Monday, January 13, 2014

She-Crab Soup

As you know, I grew up "in the Marine Corps" and moved every three years.  It's hard to call any one place home, but since my family moved to Chesapeake the summer before my senior year in high school (yes, I survived!), and I lived there for the next eleven years, I consider Hampton Roads home.  And there isn't a dish that says Chesapeake like she-crab soup!  I've served this as a meal on its own, along with a big green salad, or as a first course for Christmas dinner (served in china teacups, as pictured).  It's elegant, super easy, and delicious!

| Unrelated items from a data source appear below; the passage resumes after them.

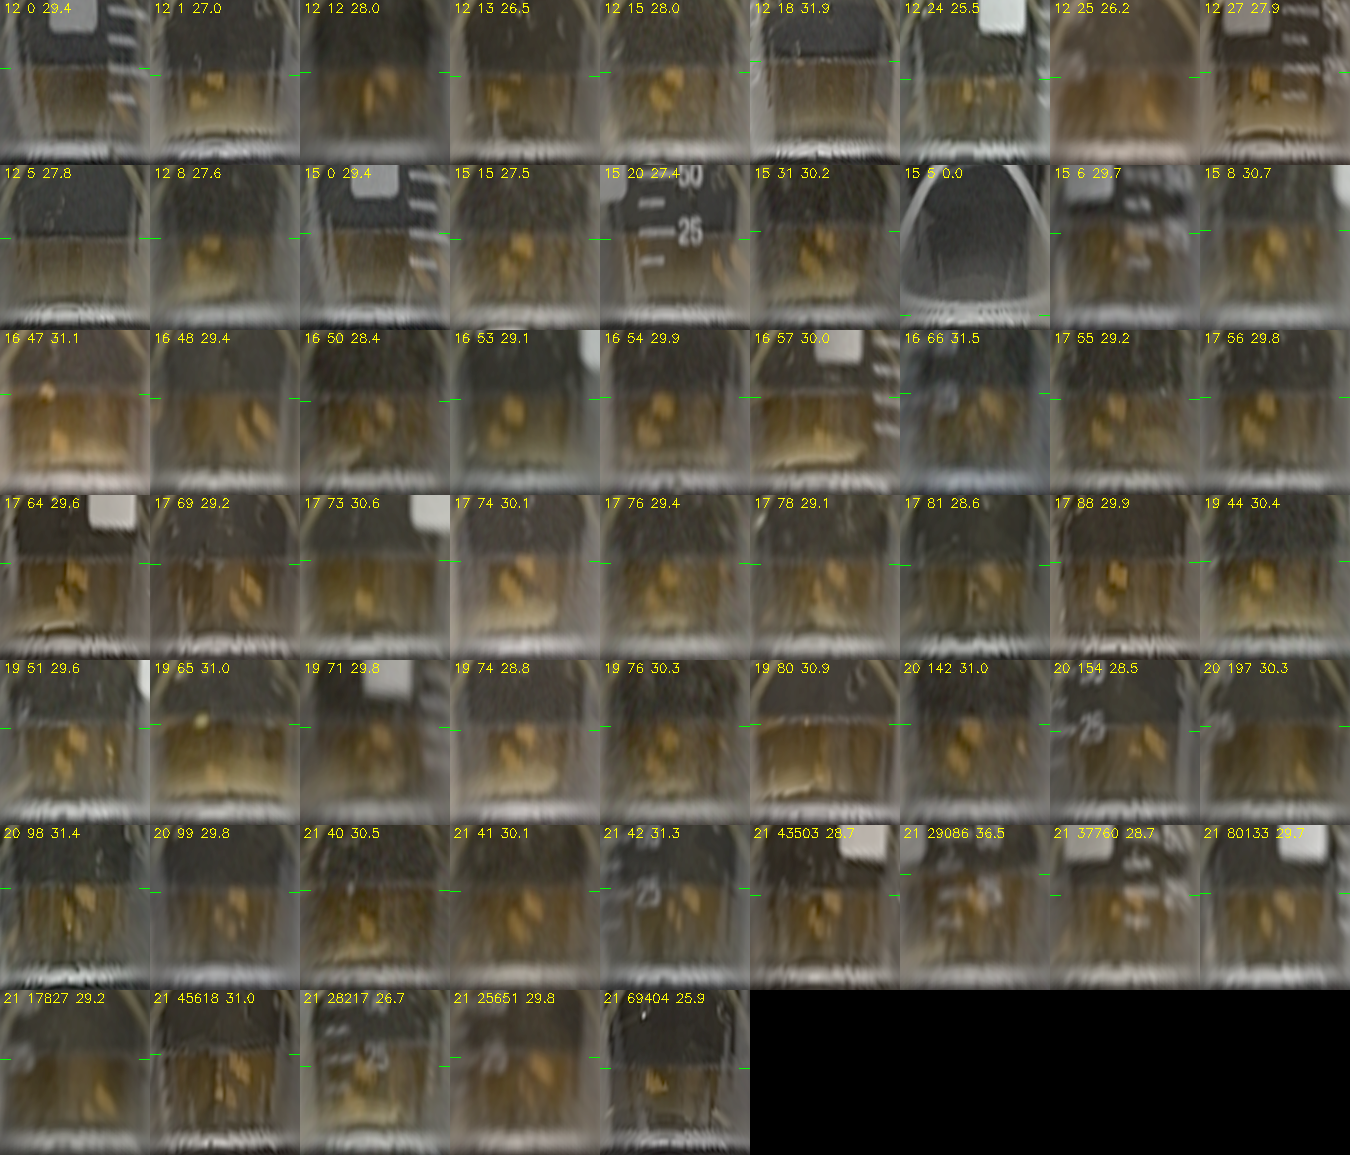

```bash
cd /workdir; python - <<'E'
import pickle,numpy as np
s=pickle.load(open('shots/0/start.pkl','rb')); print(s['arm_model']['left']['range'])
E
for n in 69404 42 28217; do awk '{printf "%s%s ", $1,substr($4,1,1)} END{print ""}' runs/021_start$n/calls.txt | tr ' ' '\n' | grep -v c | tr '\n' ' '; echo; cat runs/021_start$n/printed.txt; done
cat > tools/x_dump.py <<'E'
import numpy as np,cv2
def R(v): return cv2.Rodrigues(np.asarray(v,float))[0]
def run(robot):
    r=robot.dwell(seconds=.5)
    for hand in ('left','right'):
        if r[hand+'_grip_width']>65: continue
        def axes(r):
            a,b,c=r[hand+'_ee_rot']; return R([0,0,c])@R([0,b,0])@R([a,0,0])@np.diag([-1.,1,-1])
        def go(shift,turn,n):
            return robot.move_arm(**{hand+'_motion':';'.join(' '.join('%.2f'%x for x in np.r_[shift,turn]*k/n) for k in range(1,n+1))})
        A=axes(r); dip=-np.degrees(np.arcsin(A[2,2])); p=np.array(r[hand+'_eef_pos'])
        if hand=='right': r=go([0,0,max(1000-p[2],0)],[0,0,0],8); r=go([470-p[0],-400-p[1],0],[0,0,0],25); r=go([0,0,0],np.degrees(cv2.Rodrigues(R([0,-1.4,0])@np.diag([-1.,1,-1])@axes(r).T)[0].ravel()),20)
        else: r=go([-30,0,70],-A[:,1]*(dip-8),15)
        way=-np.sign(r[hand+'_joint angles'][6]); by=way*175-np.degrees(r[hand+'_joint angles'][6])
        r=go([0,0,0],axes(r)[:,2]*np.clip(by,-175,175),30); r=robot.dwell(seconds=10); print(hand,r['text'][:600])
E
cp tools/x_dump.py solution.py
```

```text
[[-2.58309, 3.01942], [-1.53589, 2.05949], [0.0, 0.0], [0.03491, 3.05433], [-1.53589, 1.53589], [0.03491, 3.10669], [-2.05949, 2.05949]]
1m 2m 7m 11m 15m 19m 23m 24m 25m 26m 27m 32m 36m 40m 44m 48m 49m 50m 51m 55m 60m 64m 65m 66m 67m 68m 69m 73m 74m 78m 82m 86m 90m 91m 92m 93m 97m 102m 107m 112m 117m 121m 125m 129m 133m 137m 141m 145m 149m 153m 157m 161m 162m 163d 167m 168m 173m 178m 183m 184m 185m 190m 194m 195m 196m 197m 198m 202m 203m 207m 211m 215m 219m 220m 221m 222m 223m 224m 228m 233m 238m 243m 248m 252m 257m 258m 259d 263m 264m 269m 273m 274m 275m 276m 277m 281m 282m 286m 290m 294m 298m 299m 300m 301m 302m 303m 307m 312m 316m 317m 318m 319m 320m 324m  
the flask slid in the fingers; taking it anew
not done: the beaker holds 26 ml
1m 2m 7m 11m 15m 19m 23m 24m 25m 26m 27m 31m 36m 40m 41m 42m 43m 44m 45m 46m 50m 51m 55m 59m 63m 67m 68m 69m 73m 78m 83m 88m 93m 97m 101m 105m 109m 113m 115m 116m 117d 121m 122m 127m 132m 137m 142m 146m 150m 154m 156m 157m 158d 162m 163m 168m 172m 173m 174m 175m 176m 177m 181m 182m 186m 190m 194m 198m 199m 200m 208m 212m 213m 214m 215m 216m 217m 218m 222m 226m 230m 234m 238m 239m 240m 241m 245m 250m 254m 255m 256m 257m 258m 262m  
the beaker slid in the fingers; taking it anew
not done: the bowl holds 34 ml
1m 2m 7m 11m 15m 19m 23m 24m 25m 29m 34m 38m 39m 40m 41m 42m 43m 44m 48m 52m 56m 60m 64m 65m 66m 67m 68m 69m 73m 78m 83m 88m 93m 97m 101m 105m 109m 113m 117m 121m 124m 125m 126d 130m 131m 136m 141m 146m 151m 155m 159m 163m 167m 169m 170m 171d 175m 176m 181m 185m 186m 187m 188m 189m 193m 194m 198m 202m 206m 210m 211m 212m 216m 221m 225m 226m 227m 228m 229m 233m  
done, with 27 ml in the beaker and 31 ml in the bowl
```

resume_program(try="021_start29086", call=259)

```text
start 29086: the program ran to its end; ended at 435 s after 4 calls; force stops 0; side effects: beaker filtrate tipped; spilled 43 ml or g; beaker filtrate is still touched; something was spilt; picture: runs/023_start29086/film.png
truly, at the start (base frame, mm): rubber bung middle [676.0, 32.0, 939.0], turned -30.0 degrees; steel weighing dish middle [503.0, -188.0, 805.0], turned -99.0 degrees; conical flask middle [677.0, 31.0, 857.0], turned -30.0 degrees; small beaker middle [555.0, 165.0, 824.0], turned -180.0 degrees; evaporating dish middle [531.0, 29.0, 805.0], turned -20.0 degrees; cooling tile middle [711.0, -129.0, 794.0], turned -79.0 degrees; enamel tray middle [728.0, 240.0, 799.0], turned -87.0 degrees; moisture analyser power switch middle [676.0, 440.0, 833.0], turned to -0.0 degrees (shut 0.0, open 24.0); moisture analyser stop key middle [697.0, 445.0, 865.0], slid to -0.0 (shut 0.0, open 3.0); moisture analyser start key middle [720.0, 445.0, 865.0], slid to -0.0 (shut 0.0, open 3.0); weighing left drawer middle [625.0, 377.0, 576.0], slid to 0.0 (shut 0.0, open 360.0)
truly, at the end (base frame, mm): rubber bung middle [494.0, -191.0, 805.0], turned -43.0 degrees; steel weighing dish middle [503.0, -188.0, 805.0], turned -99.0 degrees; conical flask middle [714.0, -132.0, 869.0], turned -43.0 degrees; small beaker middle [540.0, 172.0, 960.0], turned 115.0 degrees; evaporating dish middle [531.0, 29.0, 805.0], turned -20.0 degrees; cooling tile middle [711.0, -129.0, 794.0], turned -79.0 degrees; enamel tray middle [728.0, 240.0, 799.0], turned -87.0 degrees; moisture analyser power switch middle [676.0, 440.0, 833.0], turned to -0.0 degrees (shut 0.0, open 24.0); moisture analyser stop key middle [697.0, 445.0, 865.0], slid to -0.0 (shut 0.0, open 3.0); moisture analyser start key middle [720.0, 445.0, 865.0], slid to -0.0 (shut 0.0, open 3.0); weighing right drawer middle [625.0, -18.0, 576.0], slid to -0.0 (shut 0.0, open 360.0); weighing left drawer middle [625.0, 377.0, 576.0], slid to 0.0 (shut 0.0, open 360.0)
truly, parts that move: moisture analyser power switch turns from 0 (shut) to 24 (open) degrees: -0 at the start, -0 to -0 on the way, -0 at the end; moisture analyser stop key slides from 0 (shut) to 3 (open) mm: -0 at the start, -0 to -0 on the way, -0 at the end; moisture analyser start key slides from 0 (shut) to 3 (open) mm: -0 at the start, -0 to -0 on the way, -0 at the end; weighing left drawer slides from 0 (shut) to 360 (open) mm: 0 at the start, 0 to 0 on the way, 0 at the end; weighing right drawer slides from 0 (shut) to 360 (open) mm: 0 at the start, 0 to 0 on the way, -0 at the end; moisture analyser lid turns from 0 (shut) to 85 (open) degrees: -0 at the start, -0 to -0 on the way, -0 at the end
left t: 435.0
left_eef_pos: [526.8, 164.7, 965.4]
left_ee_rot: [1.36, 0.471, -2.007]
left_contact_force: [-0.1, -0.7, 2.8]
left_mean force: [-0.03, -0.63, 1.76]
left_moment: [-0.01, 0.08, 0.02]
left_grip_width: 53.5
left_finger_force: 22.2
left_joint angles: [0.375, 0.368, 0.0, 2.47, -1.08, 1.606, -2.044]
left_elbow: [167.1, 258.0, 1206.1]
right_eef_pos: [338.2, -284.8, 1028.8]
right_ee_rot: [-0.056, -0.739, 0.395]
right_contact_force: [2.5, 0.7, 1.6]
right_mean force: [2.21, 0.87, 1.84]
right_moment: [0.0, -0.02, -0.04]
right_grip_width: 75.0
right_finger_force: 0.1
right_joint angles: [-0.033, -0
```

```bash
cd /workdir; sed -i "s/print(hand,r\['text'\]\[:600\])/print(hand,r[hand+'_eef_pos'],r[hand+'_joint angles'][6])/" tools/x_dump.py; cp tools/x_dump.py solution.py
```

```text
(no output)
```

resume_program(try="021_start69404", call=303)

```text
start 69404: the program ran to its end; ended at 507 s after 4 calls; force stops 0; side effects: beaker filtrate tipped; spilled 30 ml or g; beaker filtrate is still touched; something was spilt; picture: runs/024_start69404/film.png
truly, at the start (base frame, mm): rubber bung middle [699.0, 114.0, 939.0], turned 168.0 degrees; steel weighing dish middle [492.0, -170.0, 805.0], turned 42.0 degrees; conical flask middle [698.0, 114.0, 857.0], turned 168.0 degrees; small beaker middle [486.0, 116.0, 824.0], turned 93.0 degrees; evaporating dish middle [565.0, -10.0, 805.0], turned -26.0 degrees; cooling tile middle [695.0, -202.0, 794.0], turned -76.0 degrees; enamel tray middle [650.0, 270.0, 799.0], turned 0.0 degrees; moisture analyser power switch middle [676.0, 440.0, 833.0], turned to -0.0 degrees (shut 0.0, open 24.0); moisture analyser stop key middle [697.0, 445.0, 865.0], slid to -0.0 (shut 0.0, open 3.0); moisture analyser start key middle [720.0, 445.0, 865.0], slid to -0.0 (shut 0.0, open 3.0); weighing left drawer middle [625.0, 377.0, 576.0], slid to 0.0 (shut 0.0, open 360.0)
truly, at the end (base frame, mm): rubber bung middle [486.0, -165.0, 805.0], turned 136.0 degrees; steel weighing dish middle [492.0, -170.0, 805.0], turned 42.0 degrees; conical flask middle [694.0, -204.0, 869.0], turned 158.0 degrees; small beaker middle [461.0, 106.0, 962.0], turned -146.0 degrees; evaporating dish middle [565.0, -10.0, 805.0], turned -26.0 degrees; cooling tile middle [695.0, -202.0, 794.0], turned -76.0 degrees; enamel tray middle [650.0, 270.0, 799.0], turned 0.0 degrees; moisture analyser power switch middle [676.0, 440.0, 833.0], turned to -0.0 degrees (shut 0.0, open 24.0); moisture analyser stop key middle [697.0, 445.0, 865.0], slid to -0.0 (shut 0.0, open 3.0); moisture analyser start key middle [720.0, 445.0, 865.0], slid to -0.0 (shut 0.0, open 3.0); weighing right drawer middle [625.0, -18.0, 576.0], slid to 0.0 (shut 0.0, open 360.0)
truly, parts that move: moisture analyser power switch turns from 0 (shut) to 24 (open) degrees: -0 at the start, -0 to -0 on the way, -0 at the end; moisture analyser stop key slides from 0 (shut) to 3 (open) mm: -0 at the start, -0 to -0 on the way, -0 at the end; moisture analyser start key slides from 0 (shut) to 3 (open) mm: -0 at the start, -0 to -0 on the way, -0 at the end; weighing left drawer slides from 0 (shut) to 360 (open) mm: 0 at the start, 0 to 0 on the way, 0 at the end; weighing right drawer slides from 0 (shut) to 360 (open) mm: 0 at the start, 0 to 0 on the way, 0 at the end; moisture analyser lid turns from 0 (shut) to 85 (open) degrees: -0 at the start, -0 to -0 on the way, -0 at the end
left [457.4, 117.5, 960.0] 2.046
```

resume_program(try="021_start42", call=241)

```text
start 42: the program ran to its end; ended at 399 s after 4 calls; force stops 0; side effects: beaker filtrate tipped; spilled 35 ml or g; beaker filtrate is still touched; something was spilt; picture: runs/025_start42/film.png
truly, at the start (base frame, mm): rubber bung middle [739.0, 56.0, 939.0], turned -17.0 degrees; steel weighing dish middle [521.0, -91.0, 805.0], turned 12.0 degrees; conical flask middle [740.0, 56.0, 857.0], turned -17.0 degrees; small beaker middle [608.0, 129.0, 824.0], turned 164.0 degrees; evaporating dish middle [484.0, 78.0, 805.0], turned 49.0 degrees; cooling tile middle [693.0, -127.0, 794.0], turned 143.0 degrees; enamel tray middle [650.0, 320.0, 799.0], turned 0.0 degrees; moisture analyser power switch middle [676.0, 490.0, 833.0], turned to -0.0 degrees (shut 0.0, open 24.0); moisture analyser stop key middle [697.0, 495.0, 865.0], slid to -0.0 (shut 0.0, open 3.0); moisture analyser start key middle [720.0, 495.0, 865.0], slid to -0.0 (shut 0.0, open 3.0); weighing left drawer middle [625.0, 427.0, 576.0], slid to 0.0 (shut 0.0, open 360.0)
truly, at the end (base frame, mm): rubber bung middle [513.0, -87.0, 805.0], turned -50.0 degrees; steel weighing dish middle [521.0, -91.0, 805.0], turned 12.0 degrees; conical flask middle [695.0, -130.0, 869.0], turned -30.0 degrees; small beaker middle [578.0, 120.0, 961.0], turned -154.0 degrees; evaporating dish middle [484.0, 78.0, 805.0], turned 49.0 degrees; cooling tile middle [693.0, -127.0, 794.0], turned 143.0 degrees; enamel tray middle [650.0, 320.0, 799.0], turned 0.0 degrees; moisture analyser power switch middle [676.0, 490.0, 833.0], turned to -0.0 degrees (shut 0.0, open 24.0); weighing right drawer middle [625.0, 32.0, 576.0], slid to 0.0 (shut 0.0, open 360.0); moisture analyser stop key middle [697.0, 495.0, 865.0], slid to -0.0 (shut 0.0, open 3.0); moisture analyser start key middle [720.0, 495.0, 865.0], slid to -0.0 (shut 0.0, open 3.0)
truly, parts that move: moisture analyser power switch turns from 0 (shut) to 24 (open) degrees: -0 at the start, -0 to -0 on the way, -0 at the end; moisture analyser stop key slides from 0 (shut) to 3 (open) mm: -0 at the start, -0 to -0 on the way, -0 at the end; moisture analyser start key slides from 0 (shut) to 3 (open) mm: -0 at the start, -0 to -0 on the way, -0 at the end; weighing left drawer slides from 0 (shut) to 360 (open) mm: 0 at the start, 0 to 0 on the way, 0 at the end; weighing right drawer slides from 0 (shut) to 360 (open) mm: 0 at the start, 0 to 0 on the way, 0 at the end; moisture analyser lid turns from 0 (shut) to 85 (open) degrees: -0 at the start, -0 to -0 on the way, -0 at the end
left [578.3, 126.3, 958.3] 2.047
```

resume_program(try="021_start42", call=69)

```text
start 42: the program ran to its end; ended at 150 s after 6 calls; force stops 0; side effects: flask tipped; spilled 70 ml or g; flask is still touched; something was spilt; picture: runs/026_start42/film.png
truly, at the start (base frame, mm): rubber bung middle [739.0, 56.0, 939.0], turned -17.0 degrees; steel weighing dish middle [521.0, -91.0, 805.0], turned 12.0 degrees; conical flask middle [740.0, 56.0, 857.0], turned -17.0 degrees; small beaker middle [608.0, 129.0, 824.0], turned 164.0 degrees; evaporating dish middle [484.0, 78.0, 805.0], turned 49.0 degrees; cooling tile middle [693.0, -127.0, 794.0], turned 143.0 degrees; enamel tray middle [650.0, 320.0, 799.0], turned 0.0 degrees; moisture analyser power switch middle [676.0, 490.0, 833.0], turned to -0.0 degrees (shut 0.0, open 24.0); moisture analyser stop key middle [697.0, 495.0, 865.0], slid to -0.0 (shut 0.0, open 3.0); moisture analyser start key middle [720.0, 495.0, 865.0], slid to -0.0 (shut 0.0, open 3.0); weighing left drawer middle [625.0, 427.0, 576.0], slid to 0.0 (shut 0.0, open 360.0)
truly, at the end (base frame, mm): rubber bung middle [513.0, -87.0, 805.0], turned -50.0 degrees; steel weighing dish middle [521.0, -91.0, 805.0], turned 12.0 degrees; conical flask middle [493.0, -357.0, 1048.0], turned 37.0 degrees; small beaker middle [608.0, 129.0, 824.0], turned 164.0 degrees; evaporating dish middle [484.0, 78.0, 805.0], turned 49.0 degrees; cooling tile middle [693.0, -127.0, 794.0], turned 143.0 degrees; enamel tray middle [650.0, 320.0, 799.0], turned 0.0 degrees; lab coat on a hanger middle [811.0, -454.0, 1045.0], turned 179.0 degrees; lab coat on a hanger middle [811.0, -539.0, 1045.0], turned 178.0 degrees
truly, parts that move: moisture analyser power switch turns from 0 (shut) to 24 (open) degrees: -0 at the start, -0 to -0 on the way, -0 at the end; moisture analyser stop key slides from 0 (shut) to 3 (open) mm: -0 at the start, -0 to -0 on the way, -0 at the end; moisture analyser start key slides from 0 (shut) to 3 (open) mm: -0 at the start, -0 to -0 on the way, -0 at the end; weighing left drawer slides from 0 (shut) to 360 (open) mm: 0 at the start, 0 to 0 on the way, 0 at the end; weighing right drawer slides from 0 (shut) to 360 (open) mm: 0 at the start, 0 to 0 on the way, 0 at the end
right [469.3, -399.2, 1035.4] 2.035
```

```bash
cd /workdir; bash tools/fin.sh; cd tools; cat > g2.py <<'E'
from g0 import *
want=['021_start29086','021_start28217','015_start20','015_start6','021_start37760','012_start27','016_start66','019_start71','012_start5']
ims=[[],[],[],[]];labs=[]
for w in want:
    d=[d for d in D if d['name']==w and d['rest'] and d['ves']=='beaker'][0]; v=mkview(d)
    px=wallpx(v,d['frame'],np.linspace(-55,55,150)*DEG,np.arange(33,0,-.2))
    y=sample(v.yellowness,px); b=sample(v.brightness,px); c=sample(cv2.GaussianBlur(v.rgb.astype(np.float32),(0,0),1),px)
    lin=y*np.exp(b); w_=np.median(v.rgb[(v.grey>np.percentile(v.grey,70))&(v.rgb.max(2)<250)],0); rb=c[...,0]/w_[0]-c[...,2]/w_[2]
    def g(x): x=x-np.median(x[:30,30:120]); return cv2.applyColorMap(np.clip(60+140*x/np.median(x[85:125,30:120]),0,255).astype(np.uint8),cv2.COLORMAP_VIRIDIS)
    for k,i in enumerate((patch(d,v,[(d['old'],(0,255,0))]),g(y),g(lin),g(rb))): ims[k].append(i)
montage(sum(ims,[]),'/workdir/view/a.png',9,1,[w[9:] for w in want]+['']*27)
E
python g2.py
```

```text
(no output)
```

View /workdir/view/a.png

1 pound quality crab meat, picked over for shells
4 cups seafood stock
3 tablespoons olive oil
2 cups chopped leeks, white and light green parts (about 3 leeks)
3 cloves chopped garlic
pinch of cayenne pepper (more or less to taste)
1/4 cup brandy
1/4 cup dry sherry
4 tablespoons unsalted butter
1/4 cup flour
2 cups half-and-half
1/3 cup tomato paste
2 teaspoons salt
1 teaspoon freshly ground black pepper

Heat the olive oil in a large pot or dutch oven.  Add the leeks and cook 10 minutes over medium-low heat, or until the leeks are tender but not browned.  Add the garlic and cook for 1 minute more.  Add the cayenne and cook over medium to low heat for 3 minutes, stirring occasionally.  Add the brandy and cook for 1 minute, then the sherry and cook for 3 minutes longer.  Transfer to a food processor (or blender) and process until coarsely pureed.

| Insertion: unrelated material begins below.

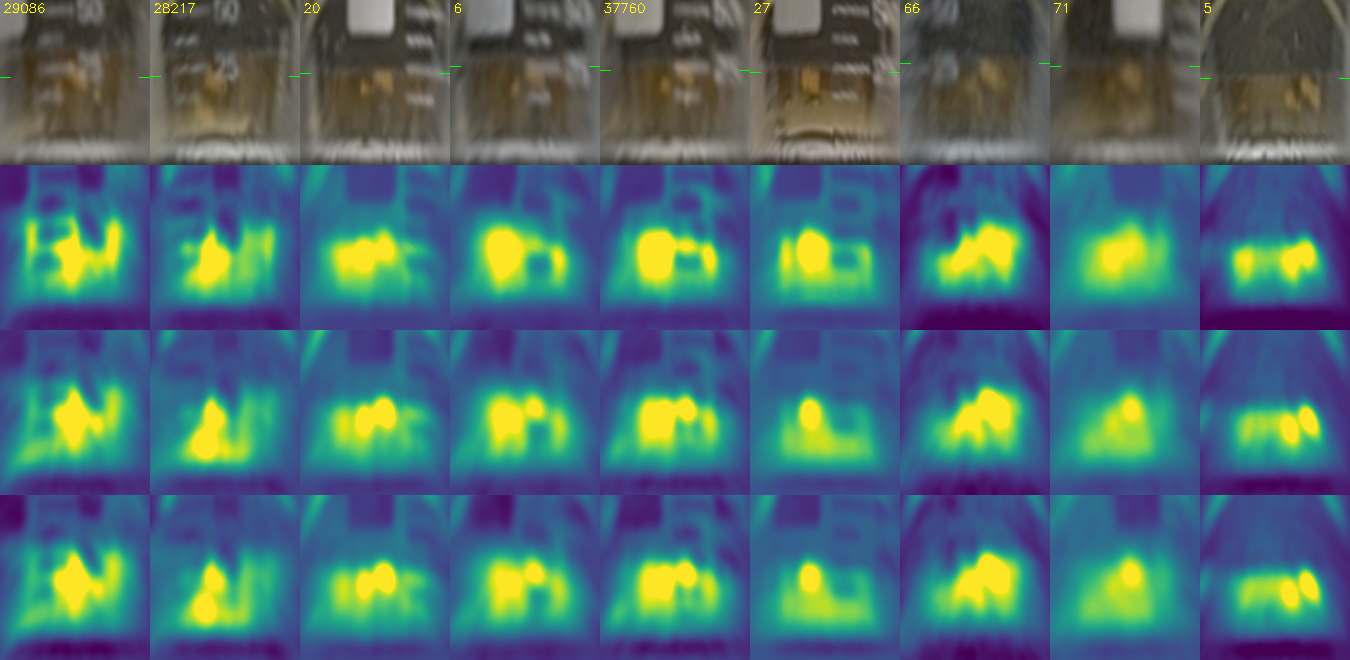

In the same pot, melt the butter.  Add the flour and cook over medium-low heat for 1 minute, stirring with a wooden spoon.  Add the half-and-half and cook, stirring with a whisk, until thickened, about 3 minutes.  Stir in the pureed leek mixture, crab, stock, tomato paste, salt, and pepper and heat gently until hot but not boiling.  Season to taste and serve hot.

May be made ahead!

Serve 4-6.

Recipe adapted from Barefoot Contessa at Home by Ina Garten.

Miz Helen’s Country Cottage
That's right!  A SECOND feature at Miz Helen's!


  1. Yowza! This soup looks awesome! I can't wait to pick up some crab at the market this winter... and give this a try.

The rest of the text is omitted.